Литературный вечер актрисы, сценариста и режиссера Ренаты Литвиновой, прошедший в минувший четверг в Капелле, обернулся обаятельным антрепризным лохотроном. В удовольствии поучаствовать в нем не отказал себе ДМИТРИЙ РЕНАНСКИЙ.
Жанр поэтического вечера в недавнем прошлом был для театральных и киношных звезд не менее обязательной и ответственной нагрузкой, чем основная служба, — достаточно вспомнить хотя бы великого декламатора Сергея Юрского. В последние годы с подобными выступлениями из действительно крупных актеров в Петербург изредка наведывались разве что Михаил Филиппенко и Константин Райкин. Дебютный литературный вечер Ренаты Литвиновой не имел с этой почтенной традицией ничего общего. Он скорее вписывался в контекст разношерстных антрепризных мероприятий, объединенных общим принципом: публика валит на них не ради хорошего театра или высшей пробы актерского мастерства, а просто побыть в одном пространстве с медийными лицами. Несмотря на рекордную для подобного жанрового формата дороговизну билетов (за лучшие места в партере просили до шести с половиной тысяч рублей), случился аншлаг — для реализации обывательской мечты камерный зал Академической капеллы подошел как нельзя лучше: госпожу Литвинову можно было разглядеть даже с последнего ряда, а вот непоставленный голос все-таки пришлось усилить микрофонной подзвучкой.
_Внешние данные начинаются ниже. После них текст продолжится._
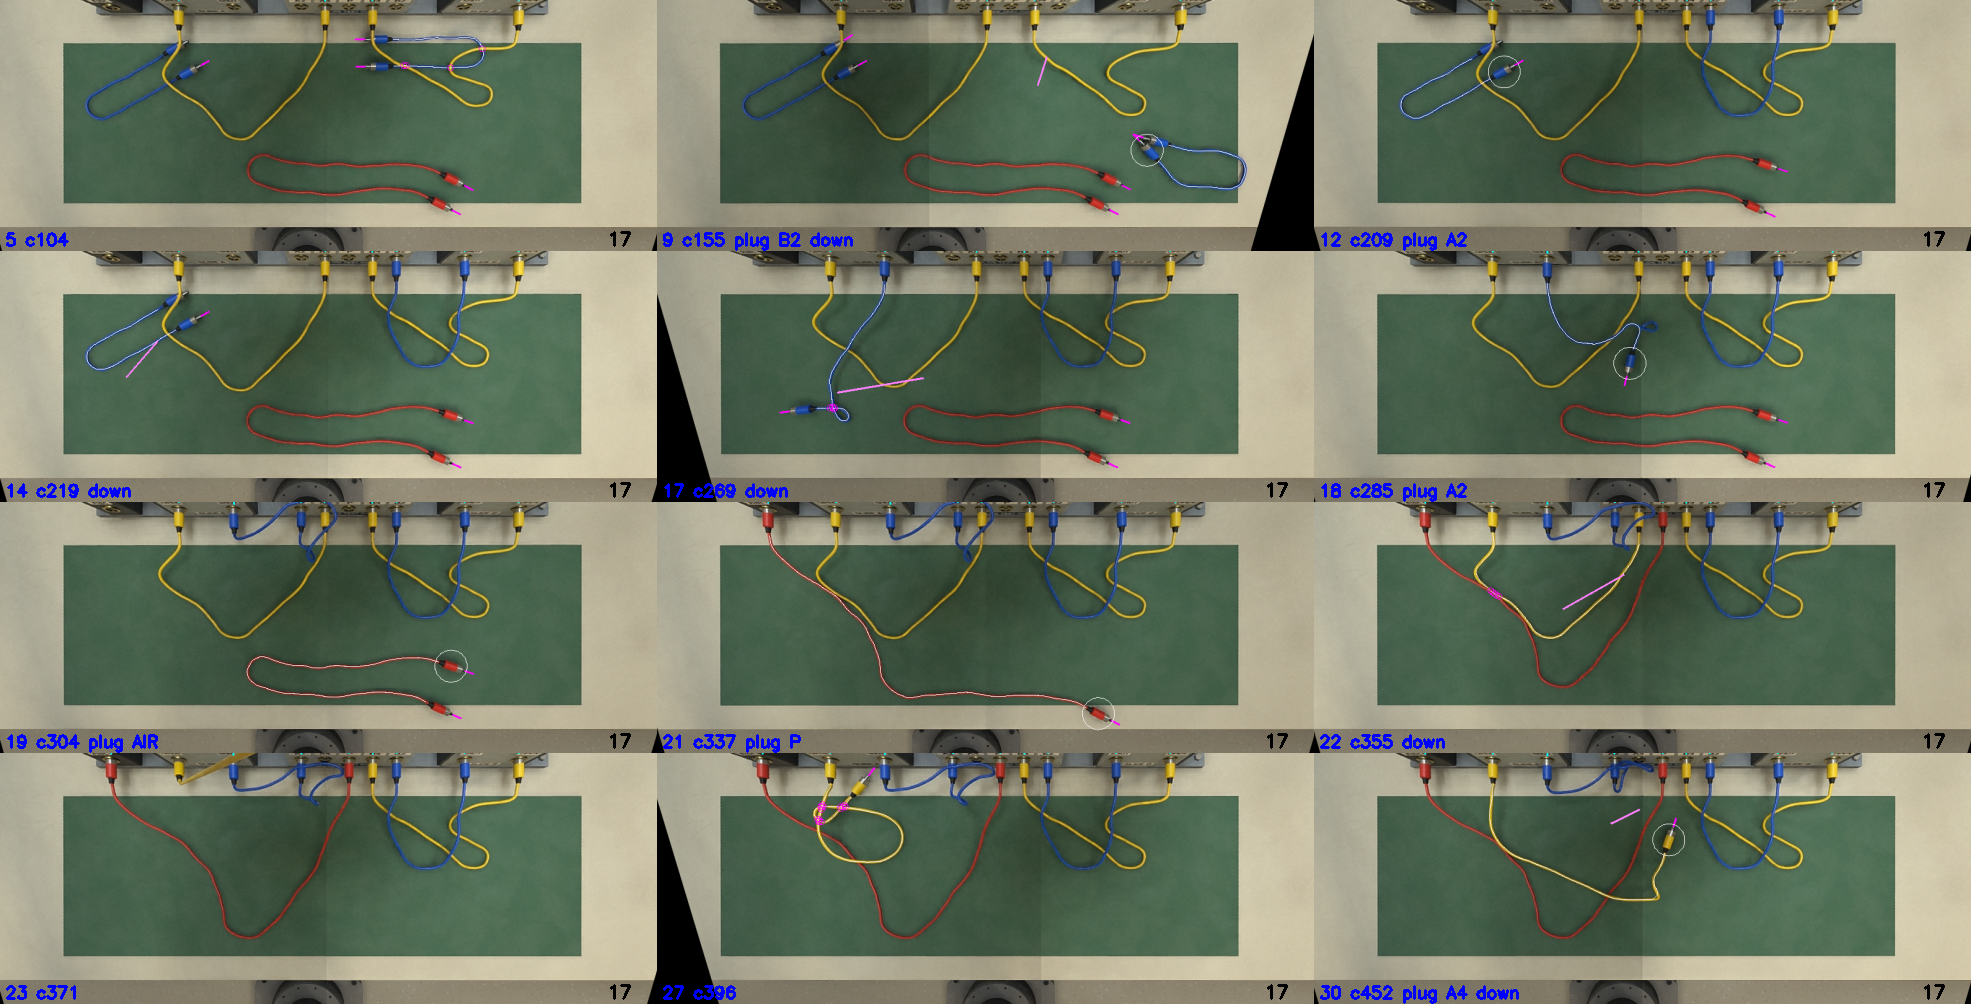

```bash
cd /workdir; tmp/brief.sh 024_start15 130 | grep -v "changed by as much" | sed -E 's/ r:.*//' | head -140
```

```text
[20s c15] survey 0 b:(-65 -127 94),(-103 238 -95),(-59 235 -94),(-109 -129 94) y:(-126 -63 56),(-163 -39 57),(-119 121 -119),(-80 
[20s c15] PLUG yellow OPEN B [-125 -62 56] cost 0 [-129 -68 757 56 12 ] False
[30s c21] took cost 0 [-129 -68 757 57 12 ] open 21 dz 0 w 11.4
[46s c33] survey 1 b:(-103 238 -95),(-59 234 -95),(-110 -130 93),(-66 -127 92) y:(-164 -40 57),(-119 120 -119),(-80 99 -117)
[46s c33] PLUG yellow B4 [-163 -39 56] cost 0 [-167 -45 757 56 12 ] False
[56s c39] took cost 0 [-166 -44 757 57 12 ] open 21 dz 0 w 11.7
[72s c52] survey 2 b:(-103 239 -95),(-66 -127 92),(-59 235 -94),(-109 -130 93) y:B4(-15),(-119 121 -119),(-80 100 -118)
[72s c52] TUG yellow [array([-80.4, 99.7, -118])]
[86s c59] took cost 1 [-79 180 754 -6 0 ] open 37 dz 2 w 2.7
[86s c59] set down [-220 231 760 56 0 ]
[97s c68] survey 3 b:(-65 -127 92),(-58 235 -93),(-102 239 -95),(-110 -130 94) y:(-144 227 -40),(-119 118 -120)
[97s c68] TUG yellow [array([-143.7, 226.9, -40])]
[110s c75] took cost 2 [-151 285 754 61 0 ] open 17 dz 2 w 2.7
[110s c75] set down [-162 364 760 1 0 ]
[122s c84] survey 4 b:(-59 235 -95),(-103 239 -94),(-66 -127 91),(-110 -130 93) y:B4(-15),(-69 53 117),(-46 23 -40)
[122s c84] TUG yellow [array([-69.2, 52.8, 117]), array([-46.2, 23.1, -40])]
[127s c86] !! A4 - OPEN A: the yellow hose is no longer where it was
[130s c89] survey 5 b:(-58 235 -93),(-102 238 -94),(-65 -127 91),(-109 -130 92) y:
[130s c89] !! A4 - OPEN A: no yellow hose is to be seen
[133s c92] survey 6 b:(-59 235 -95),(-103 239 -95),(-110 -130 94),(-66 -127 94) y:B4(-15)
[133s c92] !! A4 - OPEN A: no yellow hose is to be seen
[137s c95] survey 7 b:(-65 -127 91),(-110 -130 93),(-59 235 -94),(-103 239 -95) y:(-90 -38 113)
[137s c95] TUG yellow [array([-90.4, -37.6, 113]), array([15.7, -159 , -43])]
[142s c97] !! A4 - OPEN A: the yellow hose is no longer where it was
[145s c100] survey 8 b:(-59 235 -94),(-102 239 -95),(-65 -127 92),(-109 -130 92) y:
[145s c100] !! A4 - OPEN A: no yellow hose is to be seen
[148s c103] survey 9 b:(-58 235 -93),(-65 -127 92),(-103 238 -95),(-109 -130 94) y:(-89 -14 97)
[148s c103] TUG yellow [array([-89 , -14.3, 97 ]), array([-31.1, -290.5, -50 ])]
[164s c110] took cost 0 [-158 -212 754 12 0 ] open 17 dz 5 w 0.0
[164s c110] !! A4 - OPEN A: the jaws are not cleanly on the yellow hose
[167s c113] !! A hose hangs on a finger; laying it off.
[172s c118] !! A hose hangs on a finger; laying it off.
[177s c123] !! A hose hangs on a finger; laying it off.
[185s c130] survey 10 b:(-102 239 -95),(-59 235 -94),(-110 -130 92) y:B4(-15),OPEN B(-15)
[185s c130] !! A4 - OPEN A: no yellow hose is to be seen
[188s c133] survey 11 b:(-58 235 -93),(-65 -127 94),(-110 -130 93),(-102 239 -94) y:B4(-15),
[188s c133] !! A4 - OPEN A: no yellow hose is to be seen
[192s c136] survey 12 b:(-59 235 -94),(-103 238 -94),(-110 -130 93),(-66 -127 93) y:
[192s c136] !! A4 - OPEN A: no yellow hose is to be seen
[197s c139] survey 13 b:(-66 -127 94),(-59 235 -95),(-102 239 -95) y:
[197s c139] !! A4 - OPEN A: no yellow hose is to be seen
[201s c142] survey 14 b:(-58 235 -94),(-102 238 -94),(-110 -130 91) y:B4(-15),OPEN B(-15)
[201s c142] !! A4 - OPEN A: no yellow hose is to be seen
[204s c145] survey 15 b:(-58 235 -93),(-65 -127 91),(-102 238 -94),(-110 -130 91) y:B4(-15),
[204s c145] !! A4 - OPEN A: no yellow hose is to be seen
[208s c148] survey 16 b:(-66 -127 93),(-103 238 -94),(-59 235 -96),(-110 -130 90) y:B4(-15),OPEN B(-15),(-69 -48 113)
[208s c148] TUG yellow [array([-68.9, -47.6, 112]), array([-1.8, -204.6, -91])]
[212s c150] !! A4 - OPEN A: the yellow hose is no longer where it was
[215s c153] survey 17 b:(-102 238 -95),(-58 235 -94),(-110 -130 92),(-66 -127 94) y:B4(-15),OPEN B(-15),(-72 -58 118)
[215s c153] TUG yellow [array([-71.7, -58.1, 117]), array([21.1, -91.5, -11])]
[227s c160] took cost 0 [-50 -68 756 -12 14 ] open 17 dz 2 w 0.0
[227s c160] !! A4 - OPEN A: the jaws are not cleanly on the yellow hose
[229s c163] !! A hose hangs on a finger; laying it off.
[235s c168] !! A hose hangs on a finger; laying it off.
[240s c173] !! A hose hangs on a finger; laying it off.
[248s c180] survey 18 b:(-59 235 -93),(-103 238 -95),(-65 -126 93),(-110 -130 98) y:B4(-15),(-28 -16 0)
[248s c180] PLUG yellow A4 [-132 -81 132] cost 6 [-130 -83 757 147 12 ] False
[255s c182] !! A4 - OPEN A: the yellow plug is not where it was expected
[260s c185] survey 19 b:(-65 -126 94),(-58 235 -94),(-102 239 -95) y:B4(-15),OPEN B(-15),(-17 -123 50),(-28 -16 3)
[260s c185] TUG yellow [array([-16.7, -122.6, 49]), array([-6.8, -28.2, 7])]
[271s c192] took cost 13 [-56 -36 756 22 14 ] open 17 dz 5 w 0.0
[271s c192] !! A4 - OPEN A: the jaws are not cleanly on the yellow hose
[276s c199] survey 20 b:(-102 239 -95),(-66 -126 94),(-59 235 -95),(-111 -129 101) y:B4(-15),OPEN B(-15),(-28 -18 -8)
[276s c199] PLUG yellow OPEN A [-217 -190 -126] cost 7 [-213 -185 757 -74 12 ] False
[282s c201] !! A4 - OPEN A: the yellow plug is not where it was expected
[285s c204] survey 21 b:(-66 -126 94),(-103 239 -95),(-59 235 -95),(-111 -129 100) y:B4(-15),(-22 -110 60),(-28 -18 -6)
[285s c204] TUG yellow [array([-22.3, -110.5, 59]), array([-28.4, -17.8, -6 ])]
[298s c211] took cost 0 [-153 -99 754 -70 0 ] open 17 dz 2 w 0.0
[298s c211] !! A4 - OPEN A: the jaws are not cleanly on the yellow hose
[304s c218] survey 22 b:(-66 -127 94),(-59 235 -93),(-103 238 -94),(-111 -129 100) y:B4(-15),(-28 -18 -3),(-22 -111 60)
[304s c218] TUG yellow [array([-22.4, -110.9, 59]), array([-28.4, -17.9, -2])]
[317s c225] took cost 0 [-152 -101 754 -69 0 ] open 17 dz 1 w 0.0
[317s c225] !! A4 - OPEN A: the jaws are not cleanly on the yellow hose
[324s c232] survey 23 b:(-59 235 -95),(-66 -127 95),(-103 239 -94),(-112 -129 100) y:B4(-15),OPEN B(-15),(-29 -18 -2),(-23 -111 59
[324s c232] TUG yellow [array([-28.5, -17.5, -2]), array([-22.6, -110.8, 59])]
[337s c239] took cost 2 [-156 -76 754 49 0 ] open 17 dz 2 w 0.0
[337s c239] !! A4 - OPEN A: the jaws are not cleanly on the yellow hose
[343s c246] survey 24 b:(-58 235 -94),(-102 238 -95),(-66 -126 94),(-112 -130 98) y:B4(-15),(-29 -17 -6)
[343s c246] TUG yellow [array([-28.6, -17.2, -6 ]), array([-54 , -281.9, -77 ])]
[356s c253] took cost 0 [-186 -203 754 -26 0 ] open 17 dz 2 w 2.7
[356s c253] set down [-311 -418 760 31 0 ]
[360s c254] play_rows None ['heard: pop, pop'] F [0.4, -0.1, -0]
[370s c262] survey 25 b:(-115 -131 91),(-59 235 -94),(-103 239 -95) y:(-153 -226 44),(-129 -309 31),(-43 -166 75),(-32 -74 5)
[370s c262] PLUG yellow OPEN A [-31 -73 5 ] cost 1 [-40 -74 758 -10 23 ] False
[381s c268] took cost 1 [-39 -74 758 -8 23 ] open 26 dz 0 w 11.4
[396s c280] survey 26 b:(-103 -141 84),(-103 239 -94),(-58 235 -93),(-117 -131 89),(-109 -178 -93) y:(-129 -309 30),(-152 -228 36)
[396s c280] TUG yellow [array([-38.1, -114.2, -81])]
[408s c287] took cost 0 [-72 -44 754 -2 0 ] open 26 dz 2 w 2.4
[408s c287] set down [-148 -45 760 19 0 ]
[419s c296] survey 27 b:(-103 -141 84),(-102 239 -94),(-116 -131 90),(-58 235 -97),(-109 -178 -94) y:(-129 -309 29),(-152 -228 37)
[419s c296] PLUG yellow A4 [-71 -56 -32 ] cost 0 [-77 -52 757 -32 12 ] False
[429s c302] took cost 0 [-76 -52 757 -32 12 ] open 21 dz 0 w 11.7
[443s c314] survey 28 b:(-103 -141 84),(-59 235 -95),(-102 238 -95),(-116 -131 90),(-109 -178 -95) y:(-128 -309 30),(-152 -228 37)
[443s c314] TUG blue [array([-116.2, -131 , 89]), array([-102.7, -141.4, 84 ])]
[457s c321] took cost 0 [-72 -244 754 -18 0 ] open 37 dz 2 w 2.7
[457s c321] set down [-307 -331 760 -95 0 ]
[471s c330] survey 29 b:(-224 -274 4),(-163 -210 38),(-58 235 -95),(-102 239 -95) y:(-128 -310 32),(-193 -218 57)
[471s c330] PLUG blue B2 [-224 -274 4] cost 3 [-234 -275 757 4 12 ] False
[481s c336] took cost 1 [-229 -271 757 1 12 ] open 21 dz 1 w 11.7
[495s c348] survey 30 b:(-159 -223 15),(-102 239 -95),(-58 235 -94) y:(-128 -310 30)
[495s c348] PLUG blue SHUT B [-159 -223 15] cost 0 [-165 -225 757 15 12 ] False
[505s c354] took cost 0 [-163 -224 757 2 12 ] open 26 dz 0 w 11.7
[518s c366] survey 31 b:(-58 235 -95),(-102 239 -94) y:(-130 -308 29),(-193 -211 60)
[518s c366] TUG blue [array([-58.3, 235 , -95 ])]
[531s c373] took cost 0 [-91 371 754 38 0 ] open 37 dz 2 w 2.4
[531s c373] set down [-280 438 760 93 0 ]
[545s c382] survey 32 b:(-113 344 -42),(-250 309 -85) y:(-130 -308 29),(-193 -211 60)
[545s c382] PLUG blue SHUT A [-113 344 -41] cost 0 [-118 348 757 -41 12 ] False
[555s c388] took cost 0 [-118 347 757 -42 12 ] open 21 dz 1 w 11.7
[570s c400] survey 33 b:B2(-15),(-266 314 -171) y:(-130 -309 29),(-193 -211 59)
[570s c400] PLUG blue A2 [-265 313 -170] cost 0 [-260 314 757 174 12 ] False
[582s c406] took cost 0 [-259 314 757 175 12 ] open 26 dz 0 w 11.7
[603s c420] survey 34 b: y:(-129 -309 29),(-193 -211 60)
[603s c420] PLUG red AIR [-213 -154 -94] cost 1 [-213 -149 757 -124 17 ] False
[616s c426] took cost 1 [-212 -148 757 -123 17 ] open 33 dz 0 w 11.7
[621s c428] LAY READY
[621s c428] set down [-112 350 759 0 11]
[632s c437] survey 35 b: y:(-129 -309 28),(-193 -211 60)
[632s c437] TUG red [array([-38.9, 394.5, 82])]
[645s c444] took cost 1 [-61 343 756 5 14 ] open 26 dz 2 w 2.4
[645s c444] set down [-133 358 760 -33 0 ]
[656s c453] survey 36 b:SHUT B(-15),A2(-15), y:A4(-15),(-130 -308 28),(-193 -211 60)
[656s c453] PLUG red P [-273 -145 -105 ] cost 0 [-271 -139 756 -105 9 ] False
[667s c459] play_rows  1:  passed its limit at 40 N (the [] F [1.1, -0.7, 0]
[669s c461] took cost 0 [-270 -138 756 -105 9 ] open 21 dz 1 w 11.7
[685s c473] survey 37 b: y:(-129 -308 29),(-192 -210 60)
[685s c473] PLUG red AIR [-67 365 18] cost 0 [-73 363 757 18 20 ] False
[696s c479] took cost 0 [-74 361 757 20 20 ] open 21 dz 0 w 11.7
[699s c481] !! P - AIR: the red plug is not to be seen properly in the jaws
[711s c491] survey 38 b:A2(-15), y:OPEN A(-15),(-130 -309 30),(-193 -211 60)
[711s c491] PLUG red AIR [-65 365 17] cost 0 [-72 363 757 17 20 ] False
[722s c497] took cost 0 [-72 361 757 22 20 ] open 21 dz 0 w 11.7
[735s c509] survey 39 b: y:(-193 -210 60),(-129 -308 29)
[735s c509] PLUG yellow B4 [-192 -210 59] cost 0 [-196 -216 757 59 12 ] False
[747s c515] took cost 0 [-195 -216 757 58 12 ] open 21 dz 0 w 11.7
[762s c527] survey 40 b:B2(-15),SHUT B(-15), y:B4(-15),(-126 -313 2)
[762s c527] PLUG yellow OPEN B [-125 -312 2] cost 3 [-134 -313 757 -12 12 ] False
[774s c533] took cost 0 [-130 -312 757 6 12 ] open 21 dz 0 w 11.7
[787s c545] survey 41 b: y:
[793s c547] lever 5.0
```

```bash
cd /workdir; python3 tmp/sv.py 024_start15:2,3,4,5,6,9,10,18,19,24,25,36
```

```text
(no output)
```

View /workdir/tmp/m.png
Шла публика, понятное дело, не на обещанные в афишах монолог Гамлета и не на Бродского с Цветаевой. Правда, ни того, ни другого, ни третьего госпожа Литвинова так и не исполнила. А жаль: было бы любопытно соотнести ее Принца датского с вековой традицией исполнения "Быть или не быть" великими актрисами, от Веры Комиссаржевской до Аллы Демидовой. До этого вечера у Ренаты Литвиновой был лишь один театральный опыт в мхатовском "Вишневом саде" Адольфа Шапиро, и тогда монологи Раневской звучали ровно так, как будто их переписала для себя сама актриса. С той же привычной юродивой изломанностью, коктейлем хрупкости, утонченности и вульгарности, вышли у госпожи Литвиновой фрагменты из русской литературной классики. "Евгений Онегин" плавно перетекал в "Записки сумасшедшего", "Герой нашего времени" сменялся "Носом" и "Москвой--Петушками". Если бы эти тексты не были столь канонически известны, то определить, где начинался Гоголь с Лермонтовым, а где заканчивались скетчи самой актрисы, которыми Литвинова пересыпала программу, было бы очень трудно. Отнесись госпожа Литвинова к новому для себя амплуа чуточку серьезнее, ее чтецкую манеру можно было бы принять за упражнение по деконструкции — до оскомины известные тексты распадались на отдельные слоги и фонемы, как в пушкинских спектаклях Анатолия Васильева, у которых Рената Литвинова словно бы одолжила свое "Письмо Татьяны". Но никакой интерпретацией и не пахло: как и на киноэкране, в концертном формате Рената Литвинова играла прежде всего саму себя — ну разве что концентрация фирменного неуловимого безумия была меньше обычного.